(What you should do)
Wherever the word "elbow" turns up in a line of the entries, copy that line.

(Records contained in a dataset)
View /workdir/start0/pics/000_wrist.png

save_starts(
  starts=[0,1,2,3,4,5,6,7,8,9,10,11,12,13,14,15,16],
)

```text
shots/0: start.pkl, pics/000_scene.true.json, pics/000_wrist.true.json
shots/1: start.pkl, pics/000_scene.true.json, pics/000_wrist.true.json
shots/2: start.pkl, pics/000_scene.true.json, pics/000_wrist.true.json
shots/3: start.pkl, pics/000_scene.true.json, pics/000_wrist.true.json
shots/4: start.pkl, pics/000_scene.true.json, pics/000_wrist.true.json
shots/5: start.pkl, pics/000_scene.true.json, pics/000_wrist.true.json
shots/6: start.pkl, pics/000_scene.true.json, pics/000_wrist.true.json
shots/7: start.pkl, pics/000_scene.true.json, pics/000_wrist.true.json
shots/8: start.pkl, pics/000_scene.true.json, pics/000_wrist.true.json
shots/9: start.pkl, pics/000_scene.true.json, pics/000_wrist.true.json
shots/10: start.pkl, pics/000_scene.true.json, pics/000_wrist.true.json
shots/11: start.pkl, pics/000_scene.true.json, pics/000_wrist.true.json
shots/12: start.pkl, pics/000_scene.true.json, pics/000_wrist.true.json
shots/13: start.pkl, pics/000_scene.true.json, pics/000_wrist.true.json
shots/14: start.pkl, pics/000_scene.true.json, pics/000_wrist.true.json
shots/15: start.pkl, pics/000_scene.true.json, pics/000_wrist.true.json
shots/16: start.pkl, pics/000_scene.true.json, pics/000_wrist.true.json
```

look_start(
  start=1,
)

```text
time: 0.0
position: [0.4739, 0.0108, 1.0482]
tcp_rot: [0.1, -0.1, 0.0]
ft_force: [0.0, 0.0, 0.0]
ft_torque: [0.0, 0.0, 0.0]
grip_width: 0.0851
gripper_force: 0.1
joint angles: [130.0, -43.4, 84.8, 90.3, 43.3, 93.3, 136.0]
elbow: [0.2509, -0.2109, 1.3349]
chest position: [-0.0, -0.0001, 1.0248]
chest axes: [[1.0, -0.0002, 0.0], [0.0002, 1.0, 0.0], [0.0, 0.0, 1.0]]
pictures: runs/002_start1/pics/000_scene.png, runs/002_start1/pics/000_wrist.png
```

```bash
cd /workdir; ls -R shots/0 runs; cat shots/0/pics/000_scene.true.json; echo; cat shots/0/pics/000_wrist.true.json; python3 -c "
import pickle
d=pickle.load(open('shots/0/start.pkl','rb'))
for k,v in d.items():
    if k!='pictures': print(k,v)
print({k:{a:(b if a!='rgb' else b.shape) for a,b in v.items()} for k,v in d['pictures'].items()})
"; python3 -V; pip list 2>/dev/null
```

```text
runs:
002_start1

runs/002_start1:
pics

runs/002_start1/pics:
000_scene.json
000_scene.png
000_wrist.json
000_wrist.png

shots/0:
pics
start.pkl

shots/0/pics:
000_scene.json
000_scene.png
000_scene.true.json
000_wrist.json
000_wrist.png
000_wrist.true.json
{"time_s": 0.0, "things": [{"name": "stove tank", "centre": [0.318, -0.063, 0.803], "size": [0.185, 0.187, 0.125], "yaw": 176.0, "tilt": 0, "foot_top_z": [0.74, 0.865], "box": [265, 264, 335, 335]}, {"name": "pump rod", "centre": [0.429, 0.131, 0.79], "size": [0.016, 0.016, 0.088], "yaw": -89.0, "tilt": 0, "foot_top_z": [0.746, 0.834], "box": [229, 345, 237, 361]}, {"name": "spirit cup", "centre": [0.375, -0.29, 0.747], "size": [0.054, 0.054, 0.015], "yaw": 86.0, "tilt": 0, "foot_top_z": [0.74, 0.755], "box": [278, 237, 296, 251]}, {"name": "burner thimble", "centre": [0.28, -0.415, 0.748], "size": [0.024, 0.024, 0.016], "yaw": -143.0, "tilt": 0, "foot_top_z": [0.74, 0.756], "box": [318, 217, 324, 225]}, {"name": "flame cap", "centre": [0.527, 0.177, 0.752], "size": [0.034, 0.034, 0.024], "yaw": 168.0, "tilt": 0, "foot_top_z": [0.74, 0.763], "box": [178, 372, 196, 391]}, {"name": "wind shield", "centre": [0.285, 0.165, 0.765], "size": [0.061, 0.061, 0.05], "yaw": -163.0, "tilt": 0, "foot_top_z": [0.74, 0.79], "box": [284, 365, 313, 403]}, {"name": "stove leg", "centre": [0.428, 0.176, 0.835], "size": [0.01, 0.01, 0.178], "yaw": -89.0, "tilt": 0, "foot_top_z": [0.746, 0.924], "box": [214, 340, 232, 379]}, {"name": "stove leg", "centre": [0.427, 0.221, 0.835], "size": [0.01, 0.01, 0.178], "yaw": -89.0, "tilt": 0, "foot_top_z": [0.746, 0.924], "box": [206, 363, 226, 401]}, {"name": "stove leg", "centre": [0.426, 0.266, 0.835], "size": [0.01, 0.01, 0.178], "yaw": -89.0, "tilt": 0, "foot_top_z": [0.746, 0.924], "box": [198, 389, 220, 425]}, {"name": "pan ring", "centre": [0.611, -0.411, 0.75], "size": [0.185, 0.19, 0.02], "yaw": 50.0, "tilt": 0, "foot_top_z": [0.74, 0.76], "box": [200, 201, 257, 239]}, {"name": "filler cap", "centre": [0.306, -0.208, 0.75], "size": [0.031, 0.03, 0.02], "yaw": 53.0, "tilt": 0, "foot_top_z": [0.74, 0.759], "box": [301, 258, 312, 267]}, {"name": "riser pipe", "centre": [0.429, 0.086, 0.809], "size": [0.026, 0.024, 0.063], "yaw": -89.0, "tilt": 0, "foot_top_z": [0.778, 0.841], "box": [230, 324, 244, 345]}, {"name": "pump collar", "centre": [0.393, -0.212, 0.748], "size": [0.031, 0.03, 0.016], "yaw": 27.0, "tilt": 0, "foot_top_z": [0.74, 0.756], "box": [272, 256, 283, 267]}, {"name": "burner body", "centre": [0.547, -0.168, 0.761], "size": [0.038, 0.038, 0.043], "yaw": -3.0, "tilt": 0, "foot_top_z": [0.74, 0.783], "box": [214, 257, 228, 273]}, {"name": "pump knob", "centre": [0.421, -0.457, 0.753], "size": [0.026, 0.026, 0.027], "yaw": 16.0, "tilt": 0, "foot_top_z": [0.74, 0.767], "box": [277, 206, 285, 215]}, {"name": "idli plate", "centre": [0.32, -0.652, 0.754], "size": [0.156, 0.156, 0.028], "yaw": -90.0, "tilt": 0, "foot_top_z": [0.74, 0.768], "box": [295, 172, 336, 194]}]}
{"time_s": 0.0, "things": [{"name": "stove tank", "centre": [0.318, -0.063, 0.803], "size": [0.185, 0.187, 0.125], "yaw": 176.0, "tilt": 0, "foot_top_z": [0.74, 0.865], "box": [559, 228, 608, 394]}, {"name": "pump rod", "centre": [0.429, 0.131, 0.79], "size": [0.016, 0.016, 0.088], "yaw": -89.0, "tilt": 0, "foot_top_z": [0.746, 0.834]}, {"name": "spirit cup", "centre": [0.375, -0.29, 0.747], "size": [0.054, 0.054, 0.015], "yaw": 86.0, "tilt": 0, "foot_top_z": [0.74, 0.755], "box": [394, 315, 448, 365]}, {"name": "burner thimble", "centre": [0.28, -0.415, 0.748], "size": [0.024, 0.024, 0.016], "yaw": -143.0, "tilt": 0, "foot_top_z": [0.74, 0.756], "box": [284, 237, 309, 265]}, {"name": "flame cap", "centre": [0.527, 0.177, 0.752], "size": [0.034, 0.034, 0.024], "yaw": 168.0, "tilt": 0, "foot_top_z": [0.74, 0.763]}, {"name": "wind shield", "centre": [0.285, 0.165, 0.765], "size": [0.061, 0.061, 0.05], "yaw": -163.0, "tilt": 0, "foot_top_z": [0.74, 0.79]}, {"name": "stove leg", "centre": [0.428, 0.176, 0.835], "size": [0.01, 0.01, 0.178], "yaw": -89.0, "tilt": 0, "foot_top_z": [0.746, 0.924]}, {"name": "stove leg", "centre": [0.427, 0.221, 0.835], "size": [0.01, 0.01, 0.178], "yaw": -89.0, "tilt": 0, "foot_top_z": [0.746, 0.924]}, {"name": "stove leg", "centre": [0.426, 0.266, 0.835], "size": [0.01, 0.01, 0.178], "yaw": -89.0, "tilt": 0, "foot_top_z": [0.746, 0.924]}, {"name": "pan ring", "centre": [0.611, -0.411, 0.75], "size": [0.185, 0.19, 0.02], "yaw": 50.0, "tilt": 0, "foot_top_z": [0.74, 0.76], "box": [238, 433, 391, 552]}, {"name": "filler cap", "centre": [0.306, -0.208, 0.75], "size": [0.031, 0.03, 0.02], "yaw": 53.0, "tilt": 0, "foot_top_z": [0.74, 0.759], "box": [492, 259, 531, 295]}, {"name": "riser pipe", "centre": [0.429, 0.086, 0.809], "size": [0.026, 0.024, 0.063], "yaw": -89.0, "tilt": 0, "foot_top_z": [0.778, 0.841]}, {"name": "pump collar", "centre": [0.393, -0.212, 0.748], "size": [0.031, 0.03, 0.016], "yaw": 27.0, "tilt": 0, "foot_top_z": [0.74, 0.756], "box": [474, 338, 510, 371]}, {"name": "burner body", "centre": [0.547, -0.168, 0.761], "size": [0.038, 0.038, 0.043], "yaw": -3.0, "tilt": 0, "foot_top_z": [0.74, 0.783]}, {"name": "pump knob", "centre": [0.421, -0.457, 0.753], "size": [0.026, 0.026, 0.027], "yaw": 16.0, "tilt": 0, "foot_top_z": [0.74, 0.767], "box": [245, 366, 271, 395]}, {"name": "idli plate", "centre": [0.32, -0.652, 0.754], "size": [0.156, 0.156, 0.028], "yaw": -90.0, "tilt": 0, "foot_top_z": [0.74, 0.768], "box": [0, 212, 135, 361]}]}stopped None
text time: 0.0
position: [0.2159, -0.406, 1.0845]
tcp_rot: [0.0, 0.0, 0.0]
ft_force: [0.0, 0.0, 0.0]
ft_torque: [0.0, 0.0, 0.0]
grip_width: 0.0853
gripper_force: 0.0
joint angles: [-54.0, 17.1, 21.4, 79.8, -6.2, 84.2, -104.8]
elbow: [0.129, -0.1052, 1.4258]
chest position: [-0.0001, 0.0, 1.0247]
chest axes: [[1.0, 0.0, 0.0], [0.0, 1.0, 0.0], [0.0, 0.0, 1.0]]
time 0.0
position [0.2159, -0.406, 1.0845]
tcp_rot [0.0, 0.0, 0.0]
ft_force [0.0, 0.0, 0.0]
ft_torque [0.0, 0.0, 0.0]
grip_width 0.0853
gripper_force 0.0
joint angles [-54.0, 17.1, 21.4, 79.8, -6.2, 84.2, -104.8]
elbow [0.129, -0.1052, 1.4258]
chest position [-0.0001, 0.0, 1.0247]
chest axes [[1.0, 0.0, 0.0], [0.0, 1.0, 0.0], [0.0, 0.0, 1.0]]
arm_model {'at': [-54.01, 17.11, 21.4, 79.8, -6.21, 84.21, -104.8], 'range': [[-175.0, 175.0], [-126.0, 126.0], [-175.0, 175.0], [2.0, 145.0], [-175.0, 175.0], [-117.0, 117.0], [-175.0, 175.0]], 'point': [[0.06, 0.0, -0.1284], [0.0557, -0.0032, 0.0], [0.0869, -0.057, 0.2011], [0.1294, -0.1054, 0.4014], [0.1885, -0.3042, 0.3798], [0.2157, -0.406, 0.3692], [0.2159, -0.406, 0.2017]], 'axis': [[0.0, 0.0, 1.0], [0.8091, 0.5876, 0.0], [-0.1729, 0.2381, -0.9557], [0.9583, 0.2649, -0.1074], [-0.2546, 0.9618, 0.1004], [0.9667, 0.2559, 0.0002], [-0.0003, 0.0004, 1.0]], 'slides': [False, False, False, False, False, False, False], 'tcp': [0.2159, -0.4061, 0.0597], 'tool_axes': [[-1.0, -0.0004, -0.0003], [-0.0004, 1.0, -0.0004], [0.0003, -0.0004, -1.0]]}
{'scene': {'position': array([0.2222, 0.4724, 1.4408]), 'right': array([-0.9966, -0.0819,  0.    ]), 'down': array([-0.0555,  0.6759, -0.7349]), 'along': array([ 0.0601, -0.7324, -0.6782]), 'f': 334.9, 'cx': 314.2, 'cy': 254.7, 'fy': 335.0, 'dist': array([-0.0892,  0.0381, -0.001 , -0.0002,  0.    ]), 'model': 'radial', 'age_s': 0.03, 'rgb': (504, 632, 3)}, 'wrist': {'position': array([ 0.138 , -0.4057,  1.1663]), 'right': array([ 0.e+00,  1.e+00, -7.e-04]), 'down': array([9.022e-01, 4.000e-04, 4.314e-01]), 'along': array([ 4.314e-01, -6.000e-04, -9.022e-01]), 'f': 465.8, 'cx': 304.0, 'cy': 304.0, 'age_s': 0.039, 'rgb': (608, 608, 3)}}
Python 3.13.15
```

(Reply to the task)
elbow: [0.2509, -0.2109, 1.3349]
elbow: [0.129, -0.1052, 1.4258]
elbow [0.129, -0.1052, 1.4258]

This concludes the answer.